Чрезмерная экспрессивность выражений герра Штара кажется скорее забавной, чем оскорбительной, когда она применяется к ранним критическим опытам Лессинга. Говоря о бедняге Готшеде, он замечает: «Лессинг нападал на него порой с язвительной критикой, а порой с тонким юмором. В заметке о стихах Готшеда он пишет, среди прочего: „Внешний вид тома столь хорош, что он сделает честь книжным магазинам, и остается надеяться, что так будет продолжаться еще долго. Но дать удовлетворительное представление о внутреннем содержании выше наших сил“. И в заключение добавляет: „Эти стихи стоят два талера и четыре гроша. Два талера платят за нелепость, а четыре гроша — по большей части за пользу“». Далее он сообщает нам, что Лессинг завершает свою заметку об «Оде Богу» Клопштока «этими неподражаемо лукавыми словами: „Какая самонадеянность — так усердно выпрашивать что-то у женщины!“ Разве не заключена в этих девяти словах целая книга критики?» Для молодого человека двадцати двух лет критические статьи Лессинга демонстрируют немалую независимость и зрелость мысли; однако юмора у него не было никогда, а его остроумие всегда было тупым — скорее сокрушающим, чем разящим. Его оружием была палица, а не ятаган. Пусть герр Штар соберет все «неподражаемо лукавые слова» Лессинга и сравнит их с этими несколькими непереводимыми строками из письма Вольтера к Руссо, в котором тот благодарит его за «Рассуждение о неравенстве»: «On n'a jamais employé tant d'esprit à vouloir nous rendre bêtes; il prend envie de marcher à quatre pattes quand on lit votre ouvrage». Лессинг с самого начала был чем-то гораздо большим, чем просто остроумцем. Сила всегда была для него гораздо более характерной чертой, чем находчивость. Иногда поклонение герра Штара своему герою приводит его к явным искажениям фактов. Например, говоря о предисловии Лессинга к «Материалам к истории и реформе театра», он утверждает, что «его взор был устремлен главным образом на английский театр и Шекспира». Лессингу в то время (1749) было всего двадцать лет, и он знал немногим больше, чем имена иностранных драматургов, за исключением французских. В этом самом предисловии его английский список перескакивает от Шекспира к Драйдену, а в испанском он опускает Кальдерона, Тирсо де Молину и Аларкона. Соответственно, мы подозреваем, что дата перевода Лессингом пьесы «Жизнь есть сон» указана неверно. Его ум был едва ли готов ощутить странное очарование этой самой фантазийной из драм Кальдерона.

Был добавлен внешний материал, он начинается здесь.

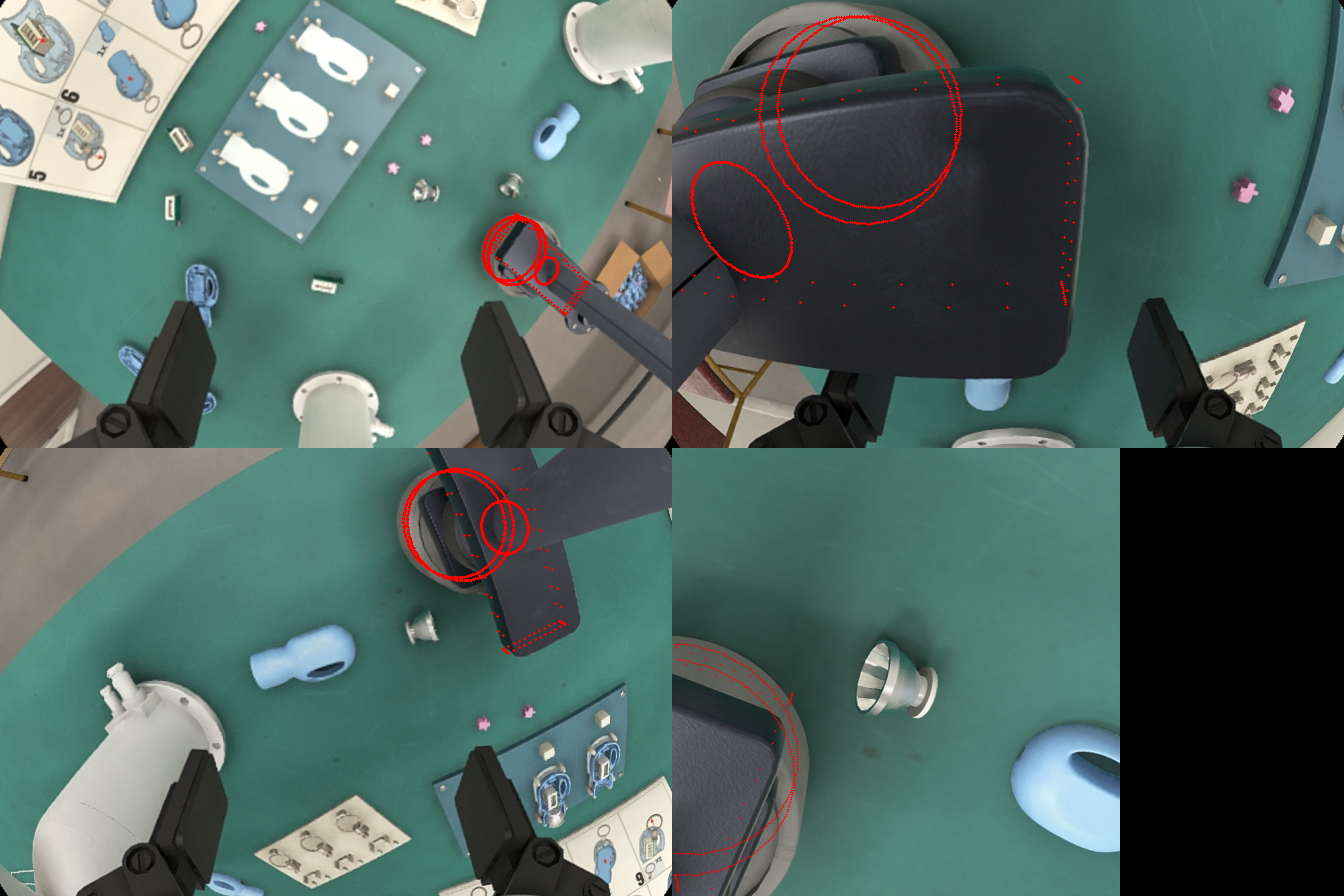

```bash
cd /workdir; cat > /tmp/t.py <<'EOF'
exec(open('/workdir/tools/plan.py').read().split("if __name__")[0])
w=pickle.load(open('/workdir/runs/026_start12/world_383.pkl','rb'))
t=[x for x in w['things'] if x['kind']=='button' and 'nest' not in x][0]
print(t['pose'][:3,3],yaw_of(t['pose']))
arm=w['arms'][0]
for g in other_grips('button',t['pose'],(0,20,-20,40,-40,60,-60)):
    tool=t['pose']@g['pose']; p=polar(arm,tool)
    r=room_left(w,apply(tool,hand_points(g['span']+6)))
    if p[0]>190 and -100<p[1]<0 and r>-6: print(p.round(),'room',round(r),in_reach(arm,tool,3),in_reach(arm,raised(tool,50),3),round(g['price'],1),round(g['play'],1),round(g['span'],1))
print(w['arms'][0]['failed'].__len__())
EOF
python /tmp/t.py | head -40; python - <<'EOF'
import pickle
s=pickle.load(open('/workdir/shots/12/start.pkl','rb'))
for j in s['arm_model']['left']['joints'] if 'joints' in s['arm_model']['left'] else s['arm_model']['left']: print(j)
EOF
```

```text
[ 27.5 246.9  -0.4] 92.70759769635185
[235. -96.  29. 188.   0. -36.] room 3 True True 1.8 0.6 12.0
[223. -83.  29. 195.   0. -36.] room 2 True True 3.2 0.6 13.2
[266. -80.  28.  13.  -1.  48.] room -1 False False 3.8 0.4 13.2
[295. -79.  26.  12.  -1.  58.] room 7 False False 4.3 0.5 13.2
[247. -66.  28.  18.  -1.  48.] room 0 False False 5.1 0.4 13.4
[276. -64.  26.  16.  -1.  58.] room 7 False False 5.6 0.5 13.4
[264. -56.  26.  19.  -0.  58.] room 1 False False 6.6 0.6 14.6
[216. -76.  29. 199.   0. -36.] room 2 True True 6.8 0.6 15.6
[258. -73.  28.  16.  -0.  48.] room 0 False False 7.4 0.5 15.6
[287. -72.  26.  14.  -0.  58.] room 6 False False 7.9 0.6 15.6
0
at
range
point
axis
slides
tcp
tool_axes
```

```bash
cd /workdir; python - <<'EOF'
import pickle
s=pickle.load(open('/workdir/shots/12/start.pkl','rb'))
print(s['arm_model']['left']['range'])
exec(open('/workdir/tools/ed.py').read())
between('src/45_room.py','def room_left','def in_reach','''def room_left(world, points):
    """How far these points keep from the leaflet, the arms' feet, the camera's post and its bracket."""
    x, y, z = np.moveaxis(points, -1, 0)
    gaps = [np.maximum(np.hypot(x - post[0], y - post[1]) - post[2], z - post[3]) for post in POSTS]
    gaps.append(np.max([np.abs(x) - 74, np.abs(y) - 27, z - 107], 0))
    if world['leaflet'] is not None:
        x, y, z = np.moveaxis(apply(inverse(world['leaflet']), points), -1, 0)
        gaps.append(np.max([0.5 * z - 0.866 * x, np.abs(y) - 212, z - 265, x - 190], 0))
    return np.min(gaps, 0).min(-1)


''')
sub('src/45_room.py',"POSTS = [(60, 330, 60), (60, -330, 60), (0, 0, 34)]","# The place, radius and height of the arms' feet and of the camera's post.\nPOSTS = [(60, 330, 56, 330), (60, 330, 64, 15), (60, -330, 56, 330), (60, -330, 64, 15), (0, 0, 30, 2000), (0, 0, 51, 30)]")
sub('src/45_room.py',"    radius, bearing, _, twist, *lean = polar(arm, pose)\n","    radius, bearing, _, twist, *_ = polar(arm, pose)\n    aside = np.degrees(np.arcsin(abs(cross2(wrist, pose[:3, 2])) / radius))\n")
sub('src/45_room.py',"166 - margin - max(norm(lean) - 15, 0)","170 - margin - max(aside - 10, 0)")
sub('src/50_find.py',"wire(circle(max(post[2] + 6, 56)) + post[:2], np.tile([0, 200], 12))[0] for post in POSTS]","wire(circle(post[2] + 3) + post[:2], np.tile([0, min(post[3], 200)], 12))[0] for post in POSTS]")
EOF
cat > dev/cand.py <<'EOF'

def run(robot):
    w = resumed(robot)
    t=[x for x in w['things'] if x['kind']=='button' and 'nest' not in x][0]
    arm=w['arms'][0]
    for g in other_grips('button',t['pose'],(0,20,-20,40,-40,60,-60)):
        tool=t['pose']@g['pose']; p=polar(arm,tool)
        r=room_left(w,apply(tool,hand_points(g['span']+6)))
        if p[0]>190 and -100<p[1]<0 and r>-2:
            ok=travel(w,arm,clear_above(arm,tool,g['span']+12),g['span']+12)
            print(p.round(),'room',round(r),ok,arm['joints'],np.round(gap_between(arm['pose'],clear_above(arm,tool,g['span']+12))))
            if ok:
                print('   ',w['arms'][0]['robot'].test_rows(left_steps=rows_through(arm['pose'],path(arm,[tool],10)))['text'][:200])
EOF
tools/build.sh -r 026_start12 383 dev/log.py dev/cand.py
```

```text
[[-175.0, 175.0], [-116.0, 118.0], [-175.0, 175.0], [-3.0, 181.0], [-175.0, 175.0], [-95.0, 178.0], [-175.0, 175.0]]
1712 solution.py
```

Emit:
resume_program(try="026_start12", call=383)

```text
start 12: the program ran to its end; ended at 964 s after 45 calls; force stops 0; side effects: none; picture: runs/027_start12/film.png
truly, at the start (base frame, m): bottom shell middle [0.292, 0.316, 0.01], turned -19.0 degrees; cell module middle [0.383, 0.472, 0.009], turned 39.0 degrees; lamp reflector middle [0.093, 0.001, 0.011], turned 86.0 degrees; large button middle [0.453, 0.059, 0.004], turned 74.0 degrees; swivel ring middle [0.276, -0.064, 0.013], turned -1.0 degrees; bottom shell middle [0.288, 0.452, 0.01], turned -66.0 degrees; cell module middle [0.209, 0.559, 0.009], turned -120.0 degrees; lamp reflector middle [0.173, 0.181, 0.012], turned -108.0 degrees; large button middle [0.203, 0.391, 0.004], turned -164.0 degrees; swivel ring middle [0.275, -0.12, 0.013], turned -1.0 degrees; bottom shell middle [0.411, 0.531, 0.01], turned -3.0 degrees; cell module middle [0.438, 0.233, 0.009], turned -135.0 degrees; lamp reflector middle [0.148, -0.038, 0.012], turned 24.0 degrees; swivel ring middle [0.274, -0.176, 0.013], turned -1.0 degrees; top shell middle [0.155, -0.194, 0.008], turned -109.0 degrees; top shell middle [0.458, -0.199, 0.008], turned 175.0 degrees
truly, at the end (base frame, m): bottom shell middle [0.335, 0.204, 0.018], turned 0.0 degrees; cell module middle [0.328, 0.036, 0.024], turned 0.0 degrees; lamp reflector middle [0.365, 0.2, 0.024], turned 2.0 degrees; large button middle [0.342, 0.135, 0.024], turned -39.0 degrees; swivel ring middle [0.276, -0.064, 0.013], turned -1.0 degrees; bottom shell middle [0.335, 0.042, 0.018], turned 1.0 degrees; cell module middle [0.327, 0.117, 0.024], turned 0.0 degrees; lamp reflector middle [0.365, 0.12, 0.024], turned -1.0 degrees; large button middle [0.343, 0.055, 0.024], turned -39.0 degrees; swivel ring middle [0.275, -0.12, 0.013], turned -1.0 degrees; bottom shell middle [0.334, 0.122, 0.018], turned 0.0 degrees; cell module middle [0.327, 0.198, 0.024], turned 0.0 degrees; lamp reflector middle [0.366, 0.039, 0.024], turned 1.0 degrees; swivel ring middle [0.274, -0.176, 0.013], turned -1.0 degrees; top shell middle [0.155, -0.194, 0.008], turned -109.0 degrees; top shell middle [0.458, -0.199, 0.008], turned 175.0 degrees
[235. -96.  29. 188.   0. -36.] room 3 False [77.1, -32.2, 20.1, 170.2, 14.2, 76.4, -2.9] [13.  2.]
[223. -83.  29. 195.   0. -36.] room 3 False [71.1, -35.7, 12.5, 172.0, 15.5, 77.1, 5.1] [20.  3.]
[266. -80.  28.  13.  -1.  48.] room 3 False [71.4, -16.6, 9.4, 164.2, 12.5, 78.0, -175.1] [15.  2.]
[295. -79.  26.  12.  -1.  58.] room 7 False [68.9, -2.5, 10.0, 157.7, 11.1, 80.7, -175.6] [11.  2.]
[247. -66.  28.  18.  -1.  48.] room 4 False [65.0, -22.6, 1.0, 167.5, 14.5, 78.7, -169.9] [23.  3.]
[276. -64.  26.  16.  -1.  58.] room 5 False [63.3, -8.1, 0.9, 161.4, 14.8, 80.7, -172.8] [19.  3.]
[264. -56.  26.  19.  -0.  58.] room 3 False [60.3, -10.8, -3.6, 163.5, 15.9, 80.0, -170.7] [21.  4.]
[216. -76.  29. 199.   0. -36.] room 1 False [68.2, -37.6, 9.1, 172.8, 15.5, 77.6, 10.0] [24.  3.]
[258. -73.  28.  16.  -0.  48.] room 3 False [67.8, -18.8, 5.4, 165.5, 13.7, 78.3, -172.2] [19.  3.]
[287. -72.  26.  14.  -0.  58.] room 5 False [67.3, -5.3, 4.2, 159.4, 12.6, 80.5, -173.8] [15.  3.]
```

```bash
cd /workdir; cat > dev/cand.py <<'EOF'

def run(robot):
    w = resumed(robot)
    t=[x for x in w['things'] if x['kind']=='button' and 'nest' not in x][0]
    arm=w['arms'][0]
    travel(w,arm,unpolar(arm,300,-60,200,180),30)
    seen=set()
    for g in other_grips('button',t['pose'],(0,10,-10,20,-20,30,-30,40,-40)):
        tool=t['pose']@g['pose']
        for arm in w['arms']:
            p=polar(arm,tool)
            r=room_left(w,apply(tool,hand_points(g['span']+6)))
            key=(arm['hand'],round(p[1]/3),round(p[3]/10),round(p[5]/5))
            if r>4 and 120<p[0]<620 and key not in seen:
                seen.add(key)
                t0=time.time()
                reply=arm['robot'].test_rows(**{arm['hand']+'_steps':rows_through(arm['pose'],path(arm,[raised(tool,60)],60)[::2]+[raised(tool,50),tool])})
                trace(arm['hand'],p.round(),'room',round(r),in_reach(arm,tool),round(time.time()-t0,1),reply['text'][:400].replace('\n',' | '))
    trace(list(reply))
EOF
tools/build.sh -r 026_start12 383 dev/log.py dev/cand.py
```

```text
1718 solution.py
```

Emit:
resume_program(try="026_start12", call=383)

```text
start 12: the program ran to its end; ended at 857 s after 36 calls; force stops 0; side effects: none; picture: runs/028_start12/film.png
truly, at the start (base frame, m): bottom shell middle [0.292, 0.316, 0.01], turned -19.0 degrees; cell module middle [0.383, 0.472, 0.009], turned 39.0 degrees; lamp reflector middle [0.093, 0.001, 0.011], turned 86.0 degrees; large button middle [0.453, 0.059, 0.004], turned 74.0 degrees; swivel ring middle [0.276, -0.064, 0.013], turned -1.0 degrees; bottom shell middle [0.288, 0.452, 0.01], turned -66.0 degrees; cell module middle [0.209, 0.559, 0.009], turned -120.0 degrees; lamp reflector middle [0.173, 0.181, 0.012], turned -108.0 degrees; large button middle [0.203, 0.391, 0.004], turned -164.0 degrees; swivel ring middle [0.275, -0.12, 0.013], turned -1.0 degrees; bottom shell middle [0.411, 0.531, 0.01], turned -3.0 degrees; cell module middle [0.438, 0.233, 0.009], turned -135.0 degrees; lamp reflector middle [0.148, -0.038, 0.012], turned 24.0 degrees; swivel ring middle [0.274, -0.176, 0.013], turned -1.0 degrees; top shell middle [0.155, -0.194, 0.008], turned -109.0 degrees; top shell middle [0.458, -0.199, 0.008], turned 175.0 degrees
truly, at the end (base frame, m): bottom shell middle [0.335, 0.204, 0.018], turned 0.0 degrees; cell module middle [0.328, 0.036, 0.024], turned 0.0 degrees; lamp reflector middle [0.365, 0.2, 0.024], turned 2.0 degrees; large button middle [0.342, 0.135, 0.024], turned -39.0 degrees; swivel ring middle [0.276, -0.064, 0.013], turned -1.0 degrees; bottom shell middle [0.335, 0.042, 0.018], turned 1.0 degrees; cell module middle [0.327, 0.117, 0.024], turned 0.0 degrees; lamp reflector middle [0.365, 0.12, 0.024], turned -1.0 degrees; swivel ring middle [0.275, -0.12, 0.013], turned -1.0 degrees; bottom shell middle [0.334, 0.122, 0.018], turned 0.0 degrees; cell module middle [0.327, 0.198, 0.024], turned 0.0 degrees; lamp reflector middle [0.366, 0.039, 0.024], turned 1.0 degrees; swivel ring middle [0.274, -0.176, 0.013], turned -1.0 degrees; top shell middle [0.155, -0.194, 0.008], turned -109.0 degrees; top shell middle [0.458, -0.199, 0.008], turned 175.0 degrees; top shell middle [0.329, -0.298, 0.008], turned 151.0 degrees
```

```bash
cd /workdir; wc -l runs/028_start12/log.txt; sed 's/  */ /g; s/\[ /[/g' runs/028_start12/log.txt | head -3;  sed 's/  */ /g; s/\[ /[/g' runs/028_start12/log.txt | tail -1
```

Даже там, где герр Штар берется пролить свет на источники Лессинга, этот свет весьма тускл. Он приписывает «Мисс Сару Сампсон» влиянию «Лондонского купца», как буквально переводит это название с немецкого мистер Эванс, имея в виду нашего старого знакомого «Джорджа Барнвелла». Однако, основываясь на внутренних свидетельствах, мы склонны подозревать, что преобладающий импульс был дан более поздней пьесой Мура «Игрок». И если уж герр Штар взялся рассказывать нам о мещанской драме, ему следовало бы знать, что на английской сцене она появилась более чем за столетие до Лилло — вспомним хотя бы «Йоркширскую трагедию» — и что нечто подобное существовало во Франции еще раньше. Мы также склонны посетовать на то, что он не показывает более четко, сколь многим Лессинг был обязан Дидро как драматург и критик, и не дает даже намека на то, что уже существовавшая английская критика сделала для него в плане идей и руководства. Но хотя мы считаем своим долгом сказать так много о явных ошибках и упущениях герра Штара, мы все же расстаемся с ним в весьма благодушном настроении. Хотя он слишком много внимания уделяет определенным моментам, имеющим лишь преходящее значение — например, ссоре с Клотцем, — мы обязаны поблагодарить его как за обилие цитат из Лессинга, так и за проявленную им рассудительность при их выборе. Любой, кто не знаком с его сочинениями, сможет получить весьма верное представление о качестве его ума и объеме его литературного наследия из этих томов; а это, в конечном счете, самое главное. Что касается абсолютной ценности его работ, помимо критических, то суждение герра Штара слишком зависит от его пристрастности, чтобы иметь большую ценность.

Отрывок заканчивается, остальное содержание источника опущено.